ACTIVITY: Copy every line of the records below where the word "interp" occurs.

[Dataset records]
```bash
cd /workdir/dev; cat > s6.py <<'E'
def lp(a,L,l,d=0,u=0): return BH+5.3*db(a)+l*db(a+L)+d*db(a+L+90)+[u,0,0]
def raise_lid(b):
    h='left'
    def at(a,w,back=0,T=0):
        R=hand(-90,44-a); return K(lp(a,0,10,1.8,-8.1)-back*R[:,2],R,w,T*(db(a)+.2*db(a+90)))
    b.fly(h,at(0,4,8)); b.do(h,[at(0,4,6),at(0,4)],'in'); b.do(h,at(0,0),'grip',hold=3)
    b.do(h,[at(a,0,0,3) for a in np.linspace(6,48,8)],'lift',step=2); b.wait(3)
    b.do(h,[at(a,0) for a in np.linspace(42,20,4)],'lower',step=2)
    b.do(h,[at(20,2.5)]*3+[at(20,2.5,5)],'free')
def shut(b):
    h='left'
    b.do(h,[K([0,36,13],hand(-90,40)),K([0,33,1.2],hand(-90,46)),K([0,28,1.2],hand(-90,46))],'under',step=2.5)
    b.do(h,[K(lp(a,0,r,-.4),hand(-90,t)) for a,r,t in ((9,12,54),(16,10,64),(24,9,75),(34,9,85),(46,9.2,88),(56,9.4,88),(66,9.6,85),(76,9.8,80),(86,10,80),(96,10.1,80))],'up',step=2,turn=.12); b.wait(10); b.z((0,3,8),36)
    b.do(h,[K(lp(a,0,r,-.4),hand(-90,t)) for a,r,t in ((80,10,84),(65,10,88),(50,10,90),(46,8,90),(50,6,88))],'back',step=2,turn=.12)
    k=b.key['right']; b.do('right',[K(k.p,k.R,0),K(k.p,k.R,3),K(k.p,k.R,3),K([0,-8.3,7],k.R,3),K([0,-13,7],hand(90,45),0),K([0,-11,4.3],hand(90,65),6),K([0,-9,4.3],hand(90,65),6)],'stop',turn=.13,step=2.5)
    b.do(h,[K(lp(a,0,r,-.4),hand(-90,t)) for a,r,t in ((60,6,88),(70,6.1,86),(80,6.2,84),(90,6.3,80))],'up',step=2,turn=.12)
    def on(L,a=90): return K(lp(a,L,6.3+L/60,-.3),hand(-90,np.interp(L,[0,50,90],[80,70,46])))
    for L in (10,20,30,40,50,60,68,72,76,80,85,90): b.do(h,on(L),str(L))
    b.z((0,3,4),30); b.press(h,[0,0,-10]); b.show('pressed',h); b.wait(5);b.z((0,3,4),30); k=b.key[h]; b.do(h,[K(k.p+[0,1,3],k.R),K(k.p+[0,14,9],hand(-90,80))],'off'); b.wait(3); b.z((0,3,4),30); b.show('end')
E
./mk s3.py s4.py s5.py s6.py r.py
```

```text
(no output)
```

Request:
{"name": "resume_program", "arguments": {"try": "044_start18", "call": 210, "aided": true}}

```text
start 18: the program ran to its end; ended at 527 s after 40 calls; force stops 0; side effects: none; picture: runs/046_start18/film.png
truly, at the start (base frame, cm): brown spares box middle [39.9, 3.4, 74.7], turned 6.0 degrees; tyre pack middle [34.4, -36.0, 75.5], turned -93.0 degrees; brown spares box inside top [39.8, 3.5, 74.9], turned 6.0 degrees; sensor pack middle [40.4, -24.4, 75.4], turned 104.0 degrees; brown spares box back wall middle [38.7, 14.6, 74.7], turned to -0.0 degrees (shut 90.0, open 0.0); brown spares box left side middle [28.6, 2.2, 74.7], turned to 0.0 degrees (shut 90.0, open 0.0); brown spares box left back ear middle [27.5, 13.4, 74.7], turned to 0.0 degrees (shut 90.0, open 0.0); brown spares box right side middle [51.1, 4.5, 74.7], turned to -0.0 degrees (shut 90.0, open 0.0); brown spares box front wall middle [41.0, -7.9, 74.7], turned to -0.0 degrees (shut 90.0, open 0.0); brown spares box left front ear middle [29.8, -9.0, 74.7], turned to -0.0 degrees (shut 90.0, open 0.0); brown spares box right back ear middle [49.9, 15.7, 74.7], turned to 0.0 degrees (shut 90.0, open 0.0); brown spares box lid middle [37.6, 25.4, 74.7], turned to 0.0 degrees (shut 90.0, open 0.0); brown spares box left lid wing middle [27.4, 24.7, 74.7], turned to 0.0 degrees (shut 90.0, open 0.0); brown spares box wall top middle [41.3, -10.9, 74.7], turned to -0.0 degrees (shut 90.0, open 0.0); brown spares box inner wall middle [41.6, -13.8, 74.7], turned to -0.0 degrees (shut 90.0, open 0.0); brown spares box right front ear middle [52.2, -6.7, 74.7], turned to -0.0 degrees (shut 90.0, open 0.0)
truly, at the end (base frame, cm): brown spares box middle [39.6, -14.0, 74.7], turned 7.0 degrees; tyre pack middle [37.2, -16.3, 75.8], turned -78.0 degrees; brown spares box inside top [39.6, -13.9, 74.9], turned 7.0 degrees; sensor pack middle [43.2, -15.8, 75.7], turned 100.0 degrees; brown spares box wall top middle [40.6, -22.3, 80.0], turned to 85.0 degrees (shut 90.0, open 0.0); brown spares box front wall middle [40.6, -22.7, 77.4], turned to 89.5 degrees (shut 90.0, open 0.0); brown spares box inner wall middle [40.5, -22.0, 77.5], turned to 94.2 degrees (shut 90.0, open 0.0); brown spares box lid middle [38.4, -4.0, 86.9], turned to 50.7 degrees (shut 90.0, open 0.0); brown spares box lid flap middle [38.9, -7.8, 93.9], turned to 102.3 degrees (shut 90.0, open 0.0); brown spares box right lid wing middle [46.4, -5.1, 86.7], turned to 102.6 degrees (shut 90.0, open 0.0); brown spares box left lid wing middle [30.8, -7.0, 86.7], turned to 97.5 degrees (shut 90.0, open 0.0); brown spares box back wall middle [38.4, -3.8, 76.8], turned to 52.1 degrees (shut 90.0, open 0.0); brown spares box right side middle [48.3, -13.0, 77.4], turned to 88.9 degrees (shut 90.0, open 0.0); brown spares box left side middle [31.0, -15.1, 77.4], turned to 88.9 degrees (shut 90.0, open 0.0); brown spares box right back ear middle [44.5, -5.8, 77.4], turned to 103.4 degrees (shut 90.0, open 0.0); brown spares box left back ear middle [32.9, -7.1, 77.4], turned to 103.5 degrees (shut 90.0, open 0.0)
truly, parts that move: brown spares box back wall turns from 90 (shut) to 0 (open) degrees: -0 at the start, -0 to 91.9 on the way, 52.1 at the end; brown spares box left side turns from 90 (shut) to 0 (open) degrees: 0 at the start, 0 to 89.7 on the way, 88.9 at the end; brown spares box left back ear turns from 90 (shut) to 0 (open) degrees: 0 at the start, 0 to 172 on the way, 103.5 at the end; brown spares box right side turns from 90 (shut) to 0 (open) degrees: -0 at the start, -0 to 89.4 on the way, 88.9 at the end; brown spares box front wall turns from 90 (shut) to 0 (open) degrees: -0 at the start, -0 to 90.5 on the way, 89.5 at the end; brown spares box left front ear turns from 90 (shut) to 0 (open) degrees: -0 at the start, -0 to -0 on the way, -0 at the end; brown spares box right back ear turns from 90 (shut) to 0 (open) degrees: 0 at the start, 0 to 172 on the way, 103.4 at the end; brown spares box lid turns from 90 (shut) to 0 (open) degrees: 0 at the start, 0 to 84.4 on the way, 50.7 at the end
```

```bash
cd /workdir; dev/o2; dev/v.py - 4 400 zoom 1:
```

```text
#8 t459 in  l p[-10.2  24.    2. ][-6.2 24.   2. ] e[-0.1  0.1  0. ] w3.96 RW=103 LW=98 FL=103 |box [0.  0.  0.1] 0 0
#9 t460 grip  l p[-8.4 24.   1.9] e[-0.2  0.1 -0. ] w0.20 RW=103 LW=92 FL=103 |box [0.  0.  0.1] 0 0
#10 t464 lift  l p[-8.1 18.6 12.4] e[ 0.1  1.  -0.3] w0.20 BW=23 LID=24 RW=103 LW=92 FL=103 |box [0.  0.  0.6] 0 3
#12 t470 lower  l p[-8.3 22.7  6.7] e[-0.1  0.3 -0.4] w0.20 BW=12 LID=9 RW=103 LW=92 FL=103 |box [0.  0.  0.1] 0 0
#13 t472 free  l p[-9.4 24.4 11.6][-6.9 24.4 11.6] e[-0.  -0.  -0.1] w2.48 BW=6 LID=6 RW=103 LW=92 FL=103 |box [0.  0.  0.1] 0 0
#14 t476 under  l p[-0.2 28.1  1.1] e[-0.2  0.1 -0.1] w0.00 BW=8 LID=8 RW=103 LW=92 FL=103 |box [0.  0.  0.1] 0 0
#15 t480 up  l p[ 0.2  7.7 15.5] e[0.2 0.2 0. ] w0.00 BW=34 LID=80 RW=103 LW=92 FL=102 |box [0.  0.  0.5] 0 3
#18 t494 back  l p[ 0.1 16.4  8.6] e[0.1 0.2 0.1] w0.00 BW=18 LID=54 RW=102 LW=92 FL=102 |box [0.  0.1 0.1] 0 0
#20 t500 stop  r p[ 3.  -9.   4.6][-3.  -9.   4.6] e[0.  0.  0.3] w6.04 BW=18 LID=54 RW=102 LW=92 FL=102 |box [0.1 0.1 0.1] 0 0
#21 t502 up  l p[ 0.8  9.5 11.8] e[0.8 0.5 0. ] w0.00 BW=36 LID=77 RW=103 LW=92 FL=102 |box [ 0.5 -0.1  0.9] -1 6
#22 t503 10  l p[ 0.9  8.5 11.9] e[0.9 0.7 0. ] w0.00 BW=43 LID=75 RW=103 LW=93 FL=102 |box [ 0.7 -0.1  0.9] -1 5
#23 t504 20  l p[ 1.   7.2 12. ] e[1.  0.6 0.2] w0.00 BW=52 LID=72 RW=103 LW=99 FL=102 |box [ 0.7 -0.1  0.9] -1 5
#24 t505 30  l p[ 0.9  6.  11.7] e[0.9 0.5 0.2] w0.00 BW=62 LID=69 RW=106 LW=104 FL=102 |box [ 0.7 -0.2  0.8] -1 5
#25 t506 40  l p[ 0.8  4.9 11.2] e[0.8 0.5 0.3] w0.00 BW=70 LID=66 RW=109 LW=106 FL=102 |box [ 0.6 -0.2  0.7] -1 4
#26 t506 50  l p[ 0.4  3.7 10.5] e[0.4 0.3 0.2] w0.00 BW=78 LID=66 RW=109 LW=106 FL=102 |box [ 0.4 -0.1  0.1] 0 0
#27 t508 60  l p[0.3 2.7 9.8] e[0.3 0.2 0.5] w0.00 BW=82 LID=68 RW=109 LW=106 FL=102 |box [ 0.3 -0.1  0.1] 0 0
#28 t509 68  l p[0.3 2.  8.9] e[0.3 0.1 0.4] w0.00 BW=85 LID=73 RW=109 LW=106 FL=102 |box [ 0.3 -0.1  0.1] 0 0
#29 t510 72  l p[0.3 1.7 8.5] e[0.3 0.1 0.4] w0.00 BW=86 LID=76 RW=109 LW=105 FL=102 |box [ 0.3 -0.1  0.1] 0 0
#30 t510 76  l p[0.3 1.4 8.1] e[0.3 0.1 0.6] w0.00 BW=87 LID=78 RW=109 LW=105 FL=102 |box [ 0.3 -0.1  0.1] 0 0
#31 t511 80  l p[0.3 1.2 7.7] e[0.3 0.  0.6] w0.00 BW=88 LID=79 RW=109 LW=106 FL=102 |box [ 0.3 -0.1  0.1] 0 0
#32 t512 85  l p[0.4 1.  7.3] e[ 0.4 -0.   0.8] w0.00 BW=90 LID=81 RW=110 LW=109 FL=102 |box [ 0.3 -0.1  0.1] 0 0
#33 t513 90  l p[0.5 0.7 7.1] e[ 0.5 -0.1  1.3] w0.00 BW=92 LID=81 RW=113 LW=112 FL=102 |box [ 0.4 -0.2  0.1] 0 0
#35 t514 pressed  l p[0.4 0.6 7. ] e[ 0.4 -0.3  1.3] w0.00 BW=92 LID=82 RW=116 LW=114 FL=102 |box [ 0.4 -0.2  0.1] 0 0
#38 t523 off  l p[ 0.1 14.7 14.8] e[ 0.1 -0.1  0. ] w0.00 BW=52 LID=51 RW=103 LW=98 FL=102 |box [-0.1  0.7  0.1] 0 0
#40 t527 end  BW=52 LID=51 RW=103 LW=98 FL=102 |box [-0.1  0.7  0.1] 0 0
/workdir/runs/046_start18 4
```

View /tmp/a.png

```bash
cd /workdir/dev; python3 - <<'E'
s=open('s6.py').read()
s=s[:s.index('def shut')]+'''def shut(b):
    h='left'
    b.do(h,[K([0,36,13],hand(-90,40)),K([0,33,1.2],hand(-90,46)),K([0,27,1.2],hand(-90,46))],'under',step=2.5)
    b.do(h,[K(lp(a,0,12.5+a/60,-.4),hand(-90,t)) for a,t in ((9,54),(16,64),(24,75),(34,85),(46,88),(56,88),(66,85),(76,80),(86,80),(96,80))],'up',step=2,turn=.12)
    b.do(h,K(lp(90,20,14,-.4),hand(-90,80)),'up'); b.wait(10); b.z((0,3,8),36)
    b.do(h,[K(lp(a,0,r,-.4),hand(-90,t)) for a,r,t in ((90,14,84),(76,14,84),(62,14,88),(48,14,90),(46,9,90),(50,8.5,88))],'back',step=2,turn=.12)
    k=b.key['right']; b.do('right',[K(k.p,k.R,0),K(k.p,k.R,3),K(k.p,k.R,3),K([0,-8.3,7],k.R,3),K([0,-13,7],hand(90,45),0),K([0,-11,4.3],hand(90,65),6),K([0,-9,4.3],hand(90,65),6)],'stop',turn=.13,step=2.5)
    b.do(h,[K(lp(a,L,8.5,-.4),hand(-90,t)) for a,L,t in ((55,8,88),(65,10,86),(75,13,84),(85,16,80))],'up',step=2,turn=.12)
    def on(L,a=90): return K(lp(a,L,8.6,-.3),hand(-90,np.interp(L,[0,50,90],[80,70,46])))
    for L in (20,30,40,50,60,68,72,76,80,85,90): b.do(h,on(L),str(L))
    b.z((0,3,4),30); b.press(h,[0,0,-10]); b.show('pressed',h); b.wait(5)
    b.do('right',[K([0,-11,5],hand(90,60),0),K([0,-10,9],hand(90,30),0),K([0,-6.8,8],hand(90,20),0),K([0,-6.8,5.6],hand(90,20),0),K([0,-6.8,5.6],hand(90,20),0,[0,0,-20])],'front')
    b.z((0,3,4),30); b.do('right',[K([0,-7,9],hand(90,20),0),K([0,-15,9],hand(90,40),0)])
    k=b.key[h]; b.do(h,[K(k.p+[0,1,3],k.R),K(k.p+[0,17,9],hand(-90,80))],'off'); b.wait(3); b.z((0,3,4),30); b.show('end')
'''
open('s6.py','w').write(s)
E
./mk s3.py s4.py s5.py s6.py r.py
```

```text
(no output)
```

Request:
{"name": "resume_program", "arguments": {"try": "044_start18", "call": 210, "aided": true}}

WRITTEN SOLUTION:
    def on(L,a=90): return K(lp(a,L,6.3+L/60,-.3),hand(-90,np.interp(L,[0,50,90],[80,70,46])))
    def on(L,a=90): return K(lp(a,L,8.6,-.3),hand(-90,np.interp(L,[0,50,90],[80,70,46])))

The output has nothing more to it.